Baseado no perturbador romance de Donald Ray Pollock, o filme “O Diabo de Cada Dia”, do roteirista e diretor brasileiro Antonio Campos, traz um elenco de estrelas interpretando uma série de personagens sinistros e esquisitos. Há um pregador profano (Robert Pattinson), um casal de serial-killers (Jason Clarke e Riley Keough), um xerife desonesto (Sebastian Stan) e um jovem que quer se livrar de todos eles (Tom Holland, famoso por seu papel como Homem-Aranha). ISTOÉ conversou com Campos para descobrir o que está por trás dessa produção da Netflix que já está sendo apontada como possível candidata ao Oscar de 2021.

“O filme é focado nos fanáticos. Quem tem uma relação saudável com a religião verá isso” Antonio Campos, diretor (Crédito:Divulgação)

“Diabo de Cada Dia” é um filme intenso e violento. O que te atraiu nesse projeto?
Quis contar uma história geracional sobre um trauma que passa de pai para filho. Me apaixonei pela atmosfera noir e gótica da trama.
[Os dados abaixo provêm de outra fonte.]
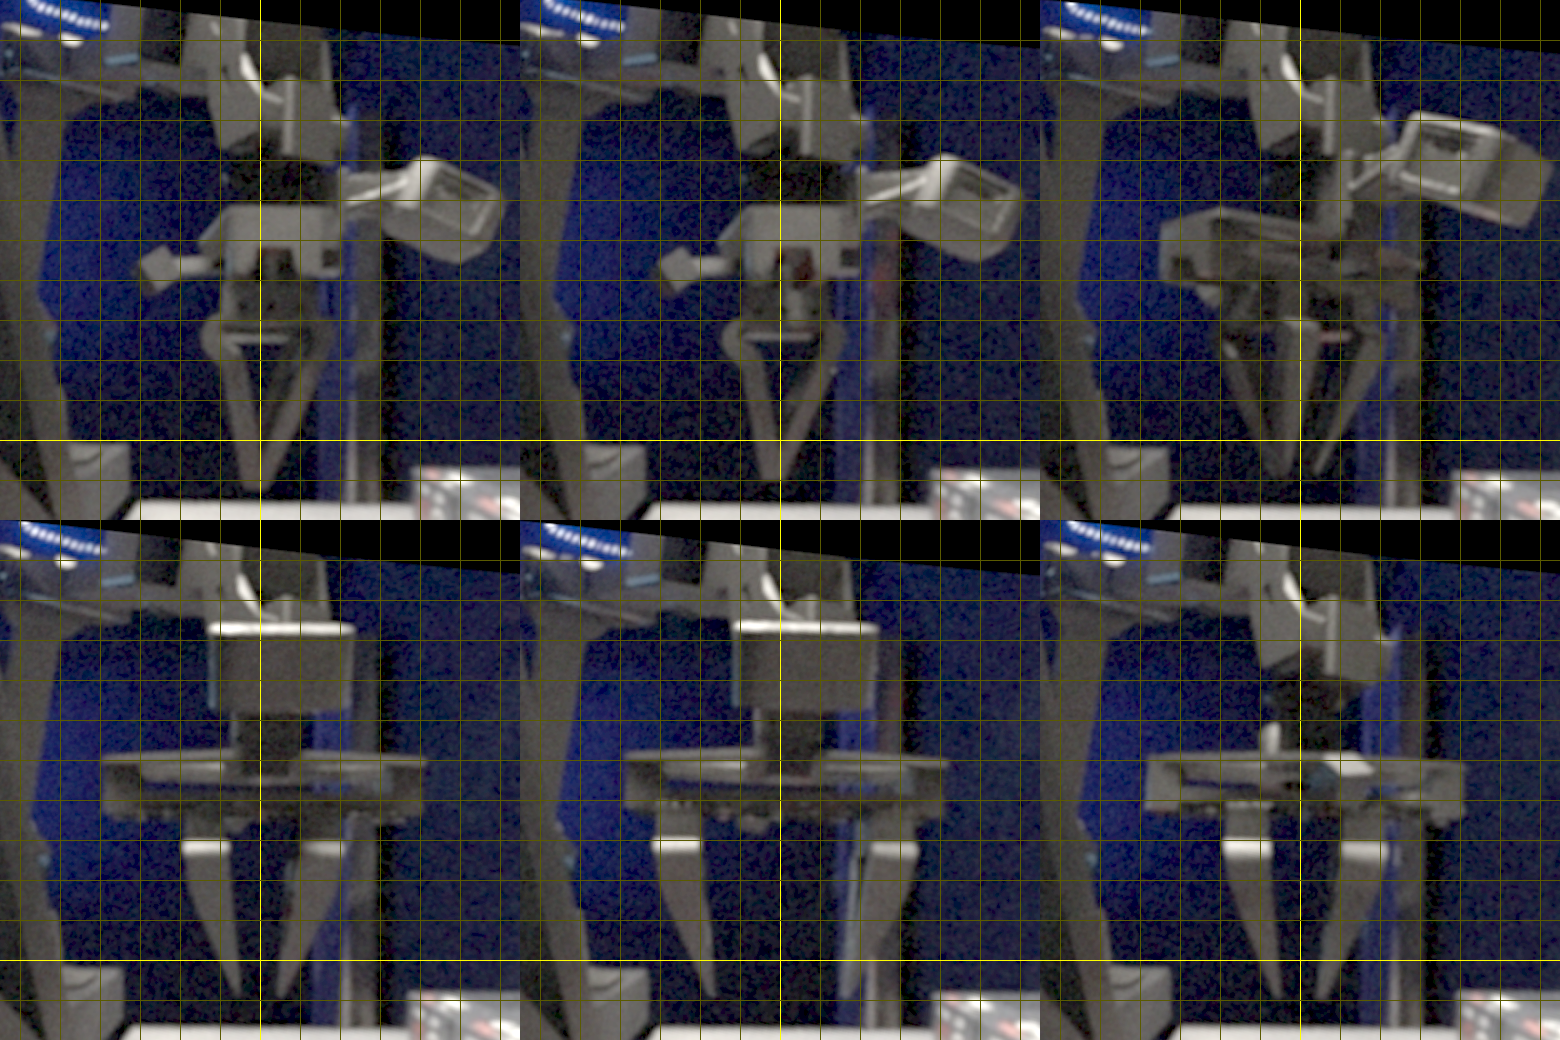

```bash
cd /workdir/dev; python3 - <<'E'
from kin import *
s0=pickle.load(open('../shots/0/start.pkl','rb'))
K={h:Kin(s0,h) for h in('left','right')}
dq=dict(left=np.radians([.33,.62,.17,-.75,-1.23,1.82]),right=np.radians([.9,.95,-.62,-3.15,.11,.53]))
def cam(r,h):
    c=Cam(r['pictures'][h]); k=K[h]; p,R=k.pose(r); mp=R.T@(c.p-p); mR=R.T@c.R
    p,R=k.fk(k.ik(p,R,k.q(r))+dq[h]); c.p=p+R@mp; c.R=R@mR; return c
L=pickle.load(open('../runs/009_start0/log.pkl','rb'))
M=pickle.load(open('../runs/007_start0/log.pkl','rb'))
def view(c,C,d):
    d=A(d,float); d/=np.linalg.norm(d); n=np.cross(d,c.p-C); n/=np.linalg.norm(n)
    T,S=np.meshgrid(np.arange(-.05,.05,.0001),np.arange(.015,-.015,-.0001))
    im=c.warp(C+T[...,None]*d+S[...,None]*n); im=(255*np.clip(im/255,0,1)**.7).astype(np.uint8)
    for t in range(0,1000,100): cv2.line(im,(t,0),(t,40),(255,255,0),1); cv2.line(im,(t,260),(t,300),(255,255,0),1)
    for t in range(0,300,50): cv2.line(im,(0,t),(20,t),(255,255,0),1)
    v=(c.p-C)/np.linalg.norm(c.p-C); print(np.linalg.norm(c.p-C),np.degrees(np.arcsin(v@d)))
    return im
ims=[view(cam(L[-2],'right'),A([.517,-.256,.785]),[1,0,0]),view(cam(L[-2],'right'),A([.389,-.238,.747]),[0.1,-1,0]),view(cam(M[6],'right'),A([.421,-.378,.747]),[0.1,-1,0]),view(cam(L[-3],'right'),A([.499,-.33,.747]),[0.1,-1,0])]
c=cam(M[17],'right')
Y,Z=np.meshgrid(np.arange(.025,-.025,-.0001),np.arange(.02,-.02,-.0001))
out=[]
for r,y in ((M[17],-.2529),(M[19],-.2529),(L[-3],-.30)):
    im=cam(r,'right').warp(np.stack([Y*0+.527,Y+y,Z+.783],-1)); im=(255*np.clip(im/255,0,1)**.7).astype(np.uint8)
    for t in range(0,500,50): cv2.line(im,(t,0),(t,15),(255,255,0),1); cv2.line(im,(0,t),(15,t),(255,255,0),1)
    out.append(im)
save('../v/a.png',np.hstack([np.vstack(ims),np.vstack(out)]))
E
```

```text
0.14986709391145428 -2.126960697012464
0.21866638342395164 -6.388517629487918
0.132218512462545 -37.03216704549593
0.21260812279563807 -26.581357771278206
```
Você reuniu um elenco de estrelas. Como foi o processo de escolha dos atores?
Robert Pattinson foi o primeiro a ler o esboço do roteiro. Eu disse a ele: “pode escolher qualquer papel”. Ele quis fazer o padre perverso. Tom Holland já havia sido escalado para o papel do Homem-Aranha, mas o filme ainda não havia estreado. O timing foi bom e acho que o roteiro foi interessante o suficiente para atraí-los.

O filme é sobre fé, religião e pecado. O protagonista, Arvin, seria um instrumento divino para punir os personagens malignos?
Ele também é um pecador, mas há algo de bom nele, ao contrário dos outros. Ele acaba corrigindo o mal causado nas diversas situações, promovendo um equilíbrio na comunidade.

A complexa relação entre os personagens vai se revelando aos poucos. Foi difícil contar uma história com tantas reviravoltas?
Sim, foi um grande desafio. Me senti como se estivesse resolvendo um verdadeiro quebra-cabeças e compartilhando essa experiência com o público.

A violência que você mostra é diferente do que vemos no Brasil. Esse filme só poderia se passar nos EUA, onde grande parte da população anda armada?
Acho que esse é um filme americano sobre uma região específica, onde a fé e a violência estão conectadas. Mas acho que seria possível encontrar uma maneira de traduzir essa história para outros países e culturas.

Vivemos em um mundo polarizado e sensível, onde a opinião das redes sociais conta muito. Você teme as críticas de grupos religiosos?
Não. Quem assistir ao filme verá que ele mostra diversos lados da experiência religiosa, mas é focado no comportamento dos fanáticos. Não tento negar ou provar a existência de Deus, eu estava mais interessado em mostrar o perigo do fanatismo. Quem tem uma relação saudável com a religião verá isso.

O autor da história, o escritor Donald Ray Pollock, é o narrador do filme. Por que você optou por convidá-lo?
Eu sabia que a única pessoa capaz de fazer justiça à voz do narrador seria Donald. Ele é de Ohio, ainda mora naquela região, então achei que sua familiaridade com os personagens acrescentaria autenticidade ao filme.

PASTOR PERVERSO Robert Pattinson: ator poderia ter escolhido qualquer papel (Crédito:Divulgação)

Qual foi sua orientação para a atuação de Tom Holland no papel de Arvin?
Ele parece sempre no limite, alguém que vai explodir a qualquer momento.Tom atua de forma contida, como uma panela no fogão com uma tampa em cima. Está confuso, cheio de emoção. Há muita tensão, frustração e raiva em sua vida, mas ele vem de um mundo onde os homens não costumam expressar suas emoções . E então o personagem explode e revela o que está sob a superfície.

Vocé costuma mostrar seus filmes em festivais. Qual é a diferença em lancar diretamente no streaming?
É algo novo para mim. Já tive filmes exibidos na Netflix, dirigi séries como “The Sinner” e sei o alcance da plataforma. Mas nesse caso nem cheguei a pensar nisso, me preocupei apenas em contar uma boa história. Fomos prejudicados em relação aos festivais, eu teria participado se não fosse pela pandemia.

O filme tem algumas cenas de violência explícita. Você acha que isso pode assustar o grande público?
Acho que não, porque ela está ligada emocionalmente à construção da história. E o narrador já avisa logo no início do filme: essa será uma história chocante.